NEW DELHI: Is it important to complete a full course of an antibiotic? Yes, according to conventional wisdom, which says stopping a course mid-way could lead to drug resistance. However, several scientists have now challenged this claim, reported Times of India.
In many situations, stopping antibiotics sooner is a safe way to reduce antibiotic overuse, said a paper published in the British Medical Journal. “Patients are put at unnecessary risk from antibiotic resistance when treatment is longer than necessary,” said the authors from Brighton and Sussex Medical School in the UK.
Dr Randeep Guleria, director of AIIMS, however, warned patients against stopping antibiotics on their own.
Stopping or extending a course of antibiotics ‘is a clinician’s call’, the AIIMS director said, while agreeing that there was a need to critically look at prescription patterns.
Dr Suranjit Chatterjee, senior consultant, internal medicine at Apollo hospital said an antibiotic course need not be treated as sacrosanct. “It can be deescalated or stopped if patient’s condition improves,” he said.

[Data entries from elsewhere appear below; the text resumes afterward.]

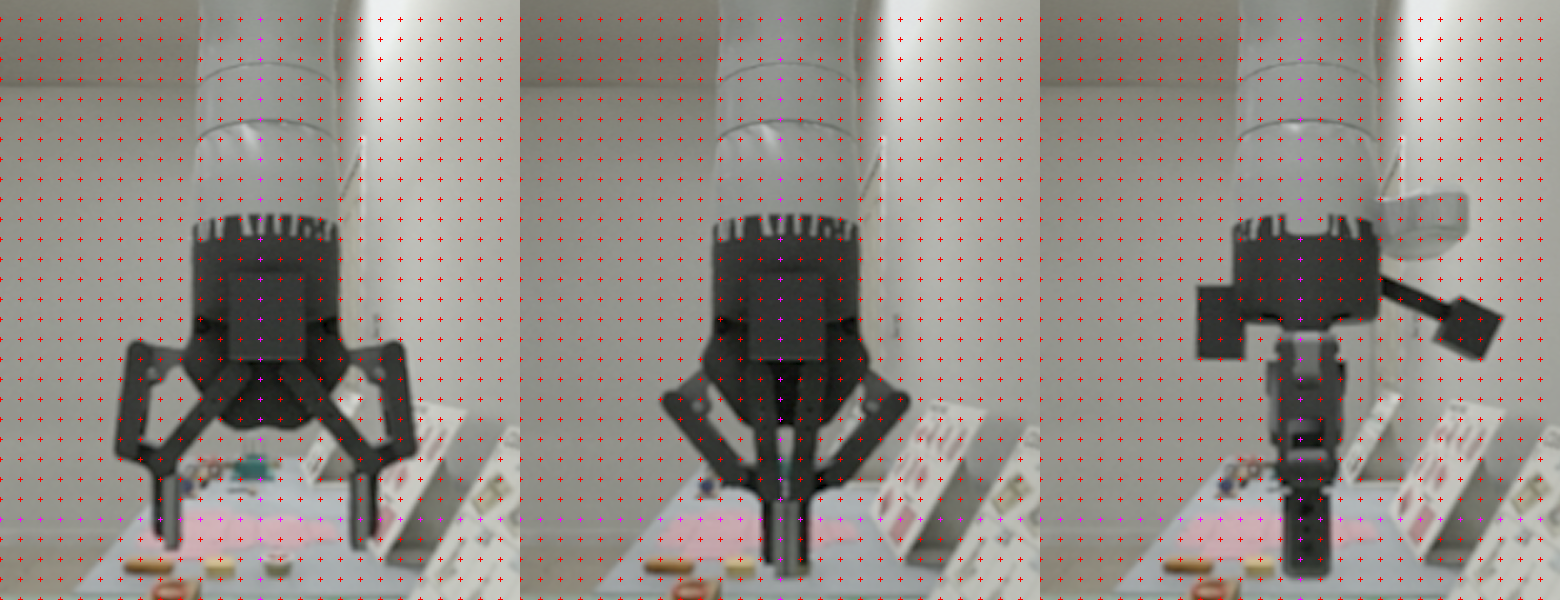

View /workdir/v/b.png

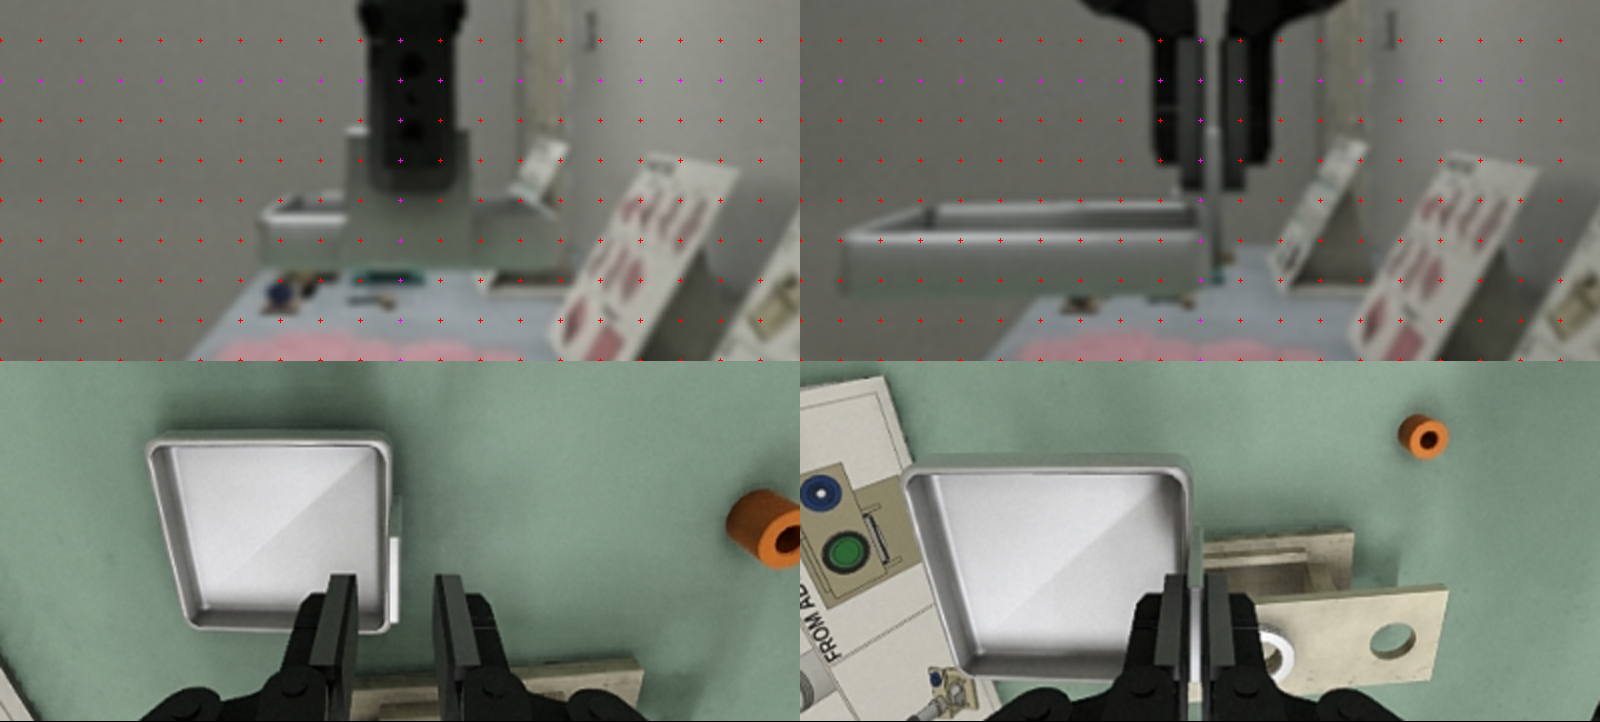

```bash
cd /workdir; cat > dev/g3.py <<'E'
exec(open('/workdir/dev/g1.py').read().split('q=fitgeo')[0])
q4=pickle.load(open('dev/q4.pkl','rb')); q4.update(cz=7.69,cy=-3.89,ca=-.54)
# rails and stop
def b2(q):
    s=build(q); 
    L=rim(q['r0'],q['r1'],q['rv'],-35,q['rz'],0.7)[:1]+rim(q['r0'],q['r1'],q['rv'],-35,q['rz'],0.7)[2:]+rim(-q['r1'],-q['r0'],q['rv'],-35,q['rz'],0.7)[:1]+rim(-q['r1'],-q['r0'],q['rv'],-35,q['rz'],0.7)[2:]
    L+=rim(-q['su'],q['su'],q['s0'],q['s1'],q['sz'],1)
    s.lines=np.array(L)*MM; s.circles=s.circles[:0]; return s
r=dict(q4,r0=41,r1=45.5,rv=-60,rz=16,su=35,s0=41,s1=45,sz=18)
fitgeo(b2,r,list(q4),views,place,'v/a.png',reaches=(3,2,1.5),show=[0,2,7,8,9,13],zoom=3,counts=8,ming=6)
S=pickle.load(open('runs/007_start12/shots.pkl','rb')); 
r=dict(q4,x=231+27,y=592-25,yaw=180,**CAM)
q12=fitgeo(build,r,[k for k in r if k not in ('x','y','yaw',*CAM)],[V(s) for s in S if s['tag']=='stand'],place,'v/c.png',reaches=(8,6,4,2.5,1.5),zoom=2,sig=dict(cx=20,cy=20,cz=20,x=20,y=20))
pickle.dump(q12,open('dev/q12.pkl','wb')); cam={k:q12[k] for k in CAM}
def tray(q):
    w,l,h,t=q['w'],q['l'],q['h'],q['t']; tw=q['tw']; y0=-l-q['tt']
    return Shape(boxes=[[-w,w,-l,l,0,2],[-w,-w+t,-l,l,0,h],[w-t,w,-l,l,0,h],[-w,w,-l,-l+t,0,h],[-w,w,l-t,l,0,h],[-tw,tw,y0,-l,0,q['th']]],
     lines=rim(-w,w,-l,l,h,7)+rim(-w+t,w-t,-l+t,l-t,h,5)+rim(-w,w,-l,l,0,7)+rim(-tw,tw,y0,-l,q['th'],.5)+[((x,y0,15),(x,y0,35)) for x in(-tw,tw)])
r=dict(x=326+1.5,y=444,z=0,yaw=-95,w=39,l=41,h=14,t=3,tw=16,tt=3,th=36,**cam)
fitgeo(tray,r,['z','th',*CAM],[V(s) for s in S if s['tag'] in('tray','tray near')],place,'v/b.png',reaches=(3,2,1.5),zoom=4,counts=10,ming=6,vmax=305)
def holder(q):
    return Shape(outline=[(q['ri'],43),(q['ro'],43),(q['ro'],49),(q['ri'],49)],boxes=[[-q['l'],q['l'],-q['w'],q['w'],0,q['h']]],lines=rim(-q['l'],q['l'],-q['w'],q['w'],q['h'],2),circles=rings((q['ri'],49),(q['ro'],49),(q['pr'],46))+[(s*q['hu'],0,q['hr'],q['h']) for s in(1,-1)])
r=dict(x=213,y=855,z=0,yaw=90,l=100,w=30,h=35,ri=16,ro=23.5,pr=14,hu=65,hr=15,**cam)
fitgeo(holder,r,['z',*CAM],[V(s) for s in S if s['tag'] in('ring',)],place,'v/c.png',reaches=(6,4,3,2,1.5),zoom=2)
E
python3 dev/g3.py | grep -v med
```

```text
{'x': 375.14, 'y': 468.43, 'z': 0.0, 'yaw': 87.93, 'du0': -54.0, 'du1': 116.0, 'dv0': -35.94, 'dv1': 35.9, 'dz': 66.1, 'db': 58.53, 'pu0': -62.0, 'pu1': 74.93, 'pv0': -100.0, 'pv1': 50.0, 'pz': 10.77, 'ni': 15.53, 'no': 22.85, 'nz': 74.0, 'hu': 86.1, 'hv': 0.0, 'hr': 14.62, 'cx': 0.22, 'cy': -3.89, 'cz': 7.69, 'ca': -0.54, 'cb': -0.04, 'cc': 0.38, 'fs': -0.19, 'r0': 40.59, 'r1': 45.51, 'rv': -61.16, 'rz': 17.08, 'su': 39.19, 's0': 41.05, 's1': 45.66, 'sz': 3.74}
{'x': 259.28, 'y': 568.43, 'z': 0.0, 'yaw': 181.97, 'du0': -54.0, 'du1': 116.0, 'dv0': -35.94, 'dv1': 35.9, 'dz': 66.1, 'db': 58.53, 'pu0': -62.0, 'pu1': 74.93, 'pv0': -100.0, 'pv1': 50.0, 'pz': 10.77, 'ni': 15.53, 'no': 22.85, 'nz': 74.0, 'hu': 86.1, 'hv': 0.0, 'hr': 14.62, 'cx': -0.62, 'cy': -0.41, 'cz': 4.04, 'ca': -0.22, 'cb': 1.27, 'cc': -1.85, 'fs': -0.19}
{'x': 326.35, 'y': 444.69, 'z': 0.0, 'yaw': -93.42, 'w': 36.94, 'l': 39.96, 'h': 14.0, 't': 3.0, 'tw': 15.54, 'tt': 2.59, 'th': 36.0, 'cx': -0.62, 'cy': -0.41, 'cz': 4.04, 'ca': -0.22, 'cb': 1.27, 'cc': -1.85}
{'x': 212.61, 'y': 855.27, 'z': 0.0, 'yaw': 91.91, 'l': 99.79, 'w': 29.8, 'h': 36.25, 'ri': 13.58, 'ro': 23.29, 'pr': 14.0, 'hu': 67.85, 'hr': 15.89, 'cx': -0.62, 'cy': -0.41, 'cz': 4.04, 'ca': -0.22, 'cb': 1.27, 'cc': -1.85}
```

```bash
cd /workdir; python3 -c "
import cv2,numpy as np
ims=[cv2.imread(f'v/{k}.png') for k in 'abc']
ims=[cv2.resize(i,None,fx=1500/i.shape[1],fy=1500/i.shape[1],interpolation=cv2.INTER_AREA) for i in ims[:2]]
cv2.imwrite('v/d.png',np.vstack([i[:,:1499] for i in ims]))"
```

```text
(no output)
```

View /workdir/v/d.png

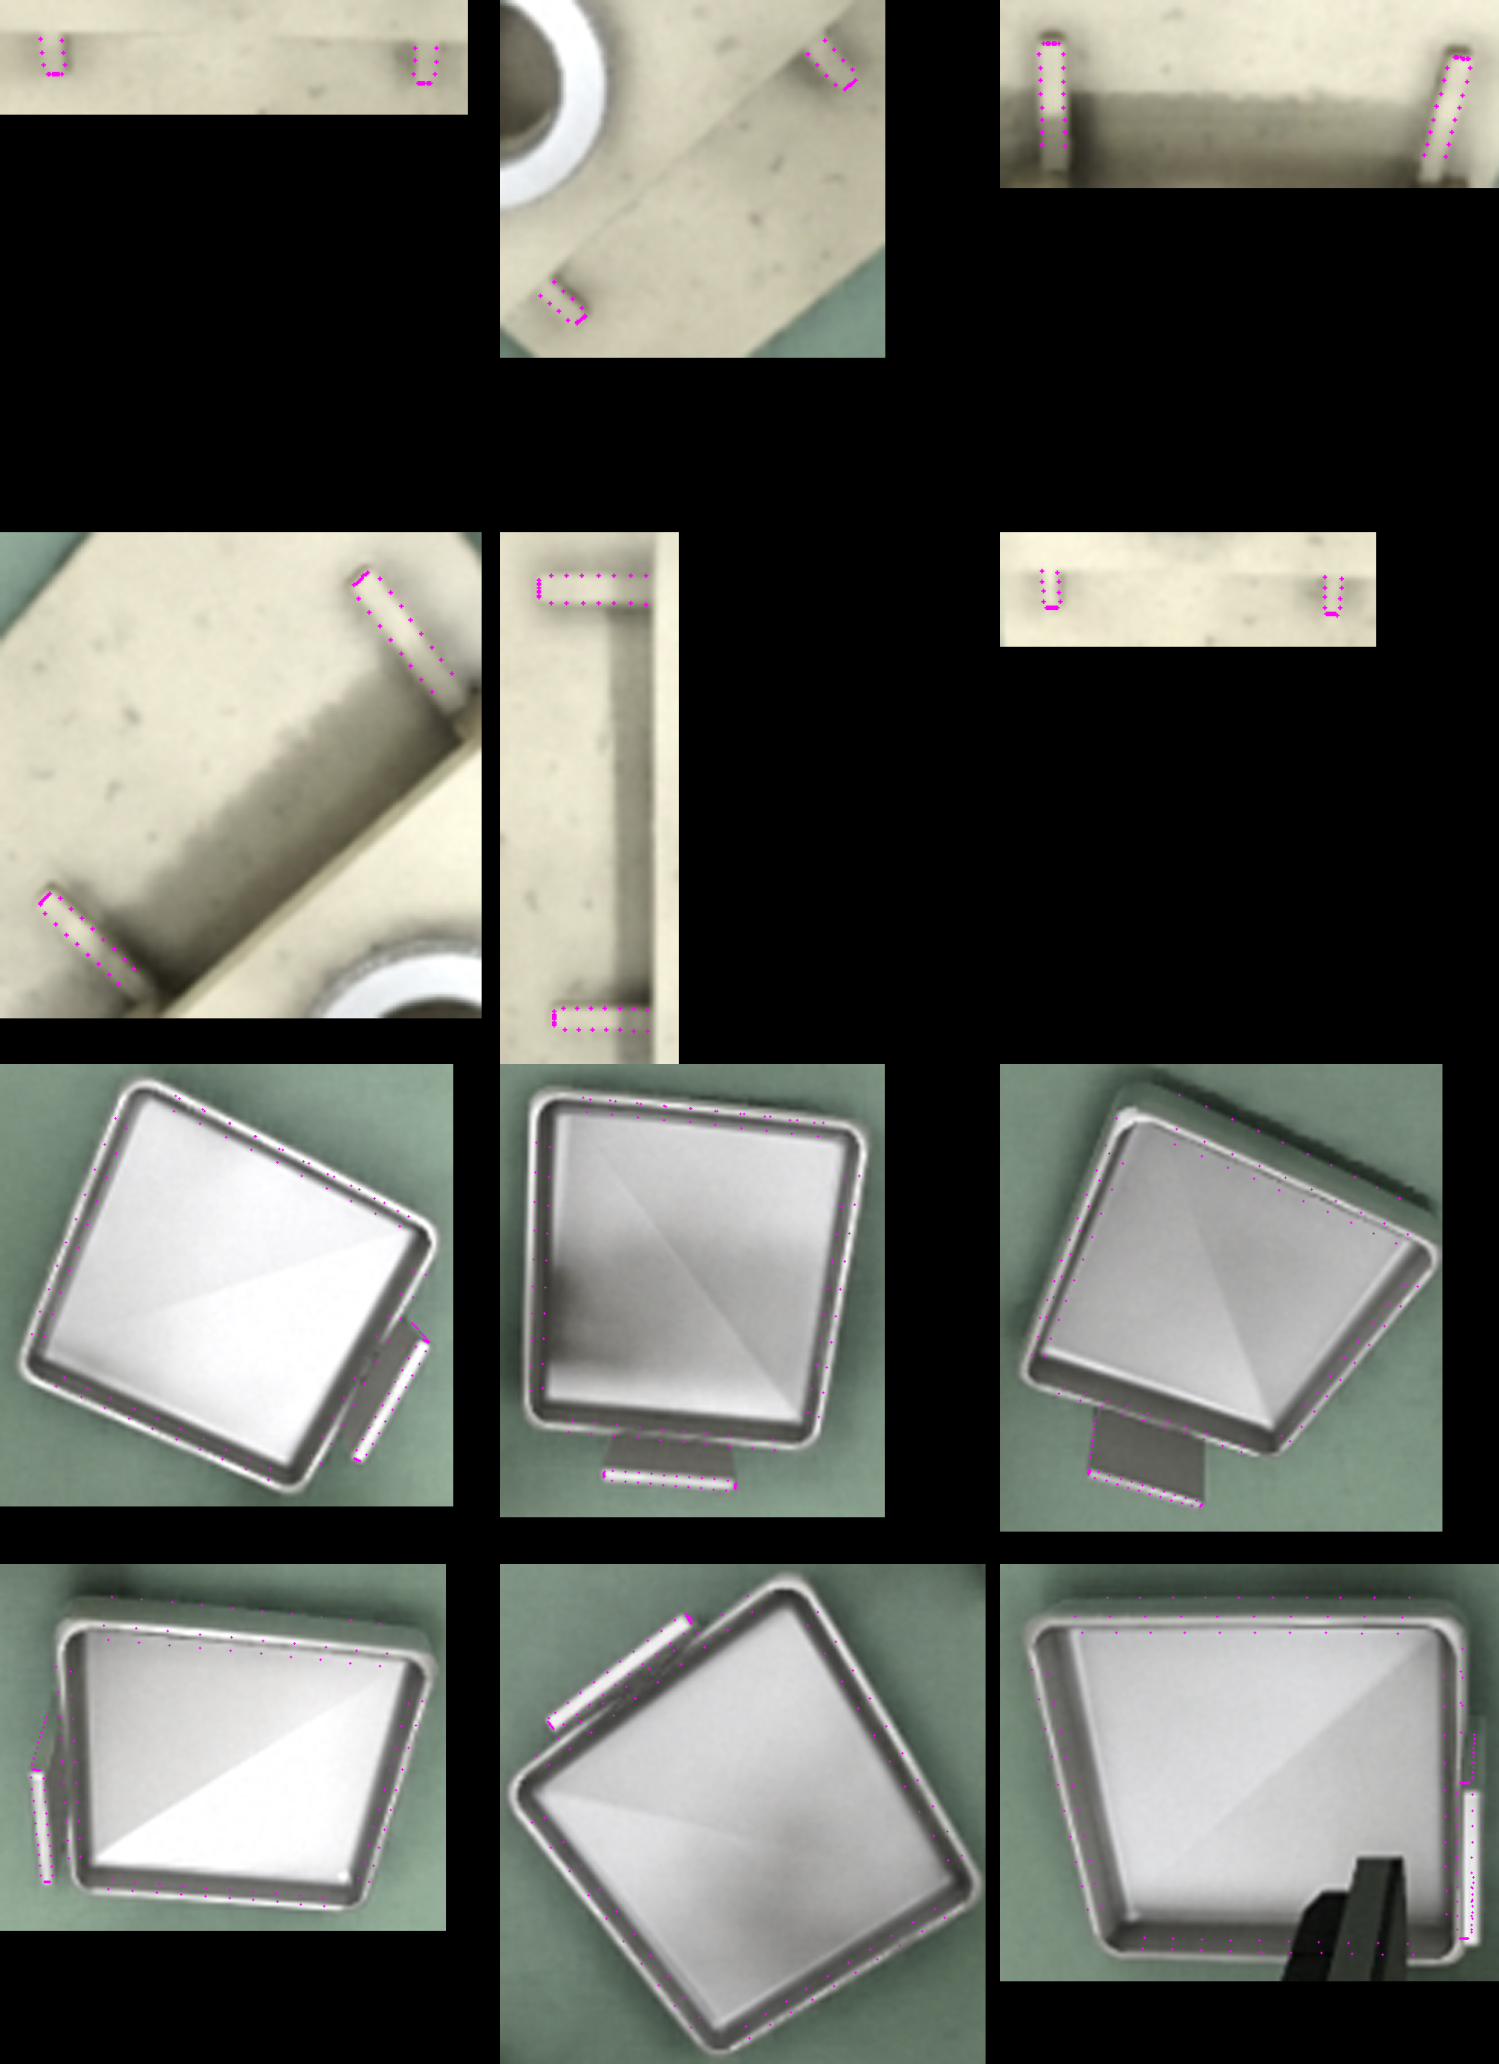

Chatterjee said antibiotics are prescribed to many patients on an empirical basis if they have high fever or diarrhoea. “If tests reveal he or she does not have typhoid or other serious infections as suspected and this is reflected in his clinical condition, antibiotic course can be altered,” the doctor said.
Guleria and Chatterjee said in diseases such as tuberculosis and typhoid, a patient may feel better after a few days but the antibiotic course still needs to be completed because not doing so increases the risk of relapse and emergence of resistant bacteria.
Traditionally, antibiotics are prescribed for recommended duration or courses, say for five to 10 days or more, depending on the condition.
The BMJ article argued that fundamental to the concept of an antibiotic course is the notion that shorter treatment will be inferior. But the scientists pointed out that studies to identify minimum effective treatment duration have simply not been performed for most conditions.
“For example, pyelonephritis (inflammation of kidney due to bacterial infection) has historically been treated for two weeks. Trials have shown shorter courses of quinolones are effective (seven days for ciprofloxacin and five days for levofloxacin), but no such data exist for B-lactams, which are the main antibiotic class used,” the BMJ study said. It added that current international guidelines recommend 10-14 days’ treatment with B-lactams, based purely on absence of data for shorter courses.
The experts also argued that the concept of an antibiotic course ignores the fact that patients may respond differently to the same antibiotic, depending on diverse patient and disease factors.
Many bacteria, for example Staphylococcus aureus, live harmlessly in our body (the gut, skin or mucus membranes). When a patient takes antibiotics for any reason, species and strains sensitive to it are replaced by resistant species and strains ready to cause infection in the future. “The longer the antibiotic exposure these opportunistic bacteria are subjected to, the greater the pressure to select for antibiotic resistance,” the BMJ article explains.
Dr Anoop Mishra, chairperson of Fortis C-Doc, said concerns about antibiotic resistance due to overuse are important but they shouldn’t be allowed to prejudice the minds of patients to unilaterally alter the antibiotic course. “The compliance rate of medicine prescription is already very low in India. It is a major cause of emergence of drug-resistant tuberculosis, for example,” he said.